I called April. She managed to sound utterly nonplussed at the fact that I was back in action. I got the impression that her hands had been pretty full trying to provoke some form of action from the government. Now that was all redundant. No need to convince anyone of imminent trouble when it’s running down every street.

I told her what had happened to her brother, quickly followed by what I hoped to do about it.

‘I dare say you know what you’re doing,’ she said, ‘or not. I was never sure
he
did half the time. You made a good pair, that’s for sure.’

‘And still will, if I’ve got anything to do about it.’

‘Bless you.’ I could tell she was unconvinced. I couldn’t blame her.

‘You know the clock’s ticking, don’t you?’ April reminded.

‘Derek said there was a threat of a nuclear strike.’

‘I couldn’t possibly comment on an open line. Still, what are those silly old buggers going to do about any indiscretions? Yes. It’s been agreed. We have a couple of hours at most. Ridiculous. Makes me sick the way the stupid shits behave.’

‘You tell them.’

‘Oh I have, darling, I have.’ She paused. ‘You shouldn’t have come back, you know. There really isn’t time.’

‘Time is movable,’ I replied. ‘Or at least it better had be.’

‘You’re a good boy. Tell you what, I’ll meet you there, if only to give you a lingering kiss before we’re burned to shadows.’

‘Right.’ I didn’t quite know how to respond to that.

‘You could at least try to flirt with an old lady given we’ll only have a few hours of existence left.’

‘Sorry.
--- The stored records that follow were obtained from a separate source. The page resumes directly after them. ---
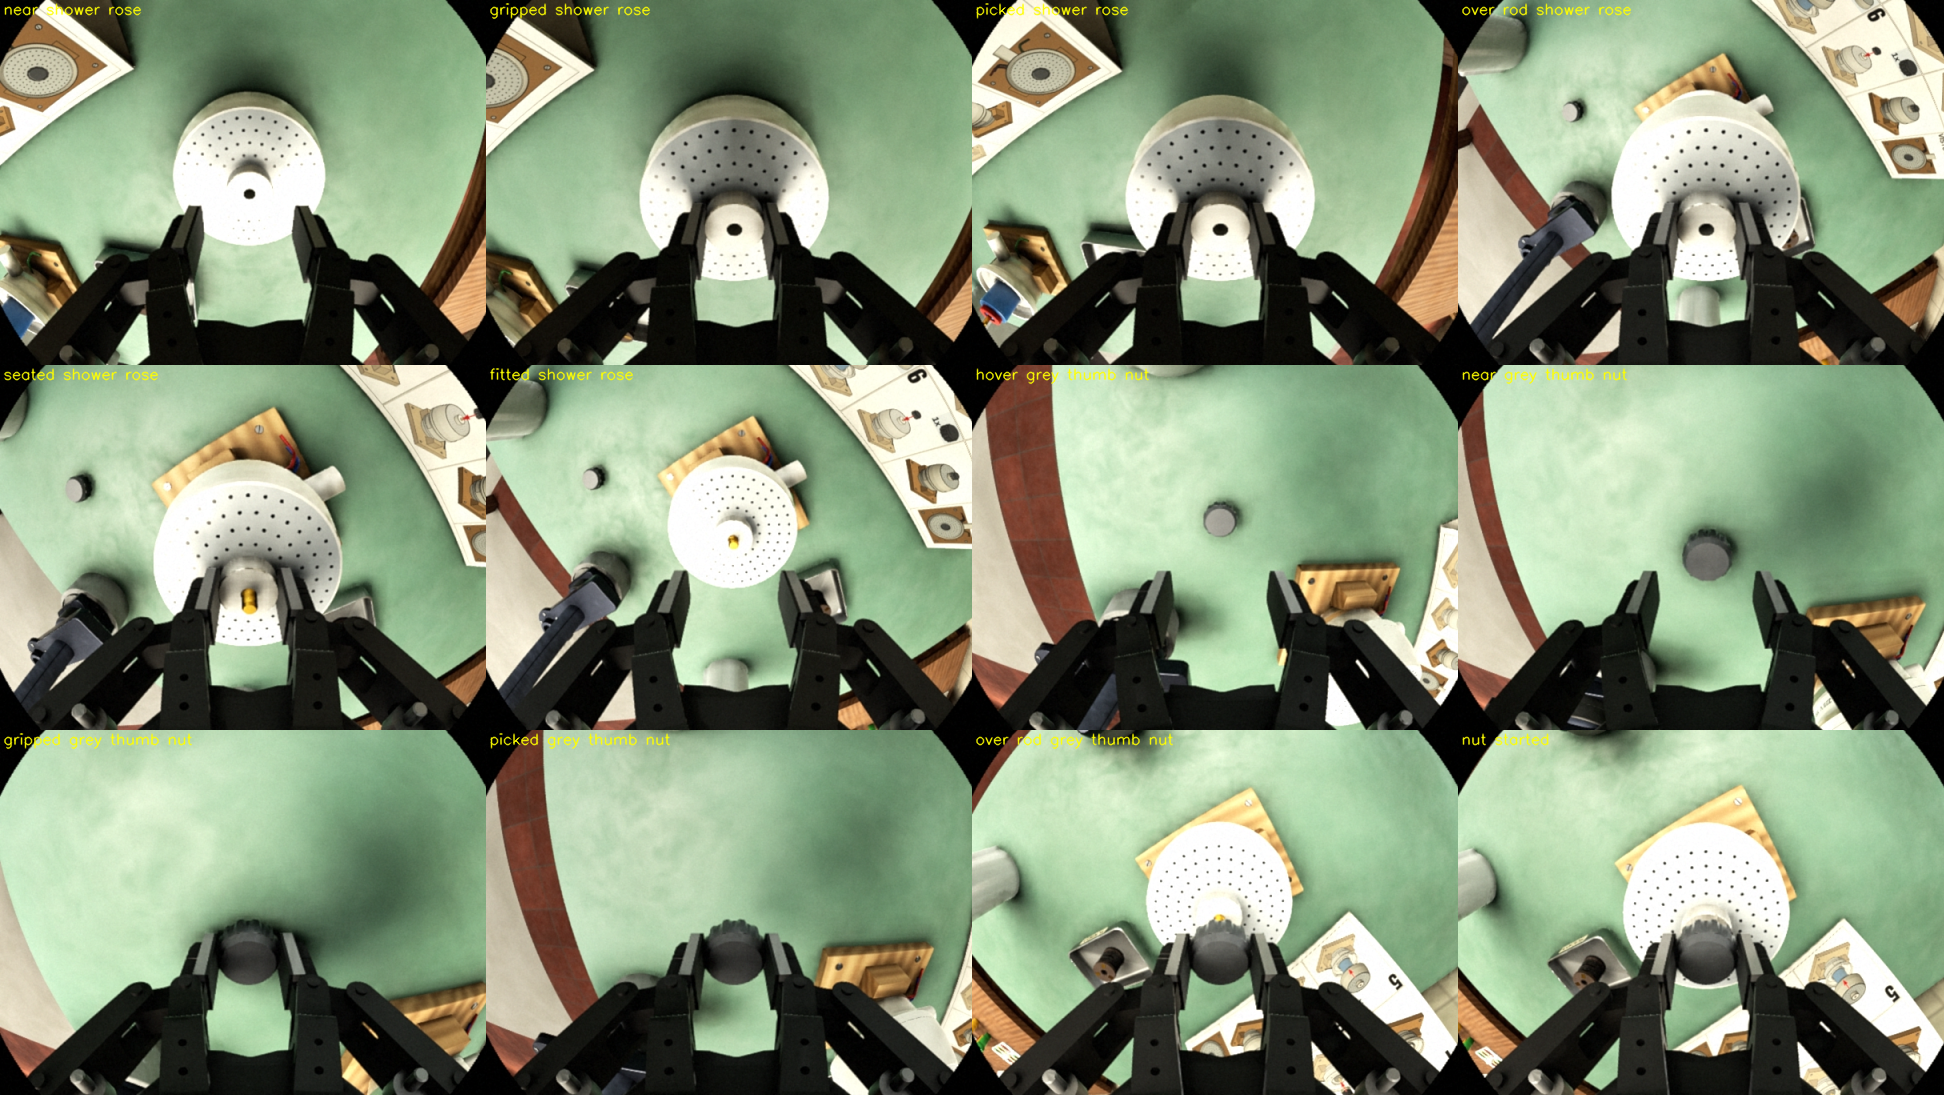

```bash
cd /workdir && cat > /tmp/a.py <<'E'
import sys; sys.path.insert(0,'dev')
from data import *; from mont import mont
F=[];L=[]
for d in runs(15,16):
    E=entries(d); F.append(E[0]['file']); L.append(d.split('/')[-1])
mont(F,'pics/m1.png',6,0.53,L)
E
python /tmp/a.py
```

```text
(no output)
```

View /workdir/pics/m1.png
Erm … that will be lovely, you … sexy thing …’

‘Oh shut up. It’s awful – you’re making me feel sick.’ She hung up.

‘I am sorry,’ said Tamar as we cut into the city. ‘I should not have acted in the way I did.’

‘No worries,’ I assured her. ‘To be honest I had planned on doing something similar myself. I don’t know how Krishnin managed to jump between the planes but I’m willing to bet he needed to think hard in order to do it. That’s not something he’s going to be doing again.’

‘Do you really think we can bring August back?’

‘If this works. If Krishnin had actually died back in 1963, then none of this would have happened. Derek is panicking because it’s dangerous to interfere with history, but Krishnin was barely part of this world over the last fifty years, so – bar the last forty-eight hours – the change shouldn’t be too significant.’

‘And you’re going to go back and kill him?’

‘Not exactly. The machine needs a specific focus. Usually an area of space, but in this case we’re going to use Krishnin himself. We’ll see moments from his life, significant events. I’ll be waiting for one in particular – the time he should have died – when I intend to give history a helping hand.’

‘I think you are all very mad. But I hope it works.’

Her and me both.

I asked Derek to pull over so that I could get out and join him at the front; I was sick of rolling backwards and forwards
in the rear and not being able to see where we were going. Besides, if things got difficult he might be in need of a supportive co-driver.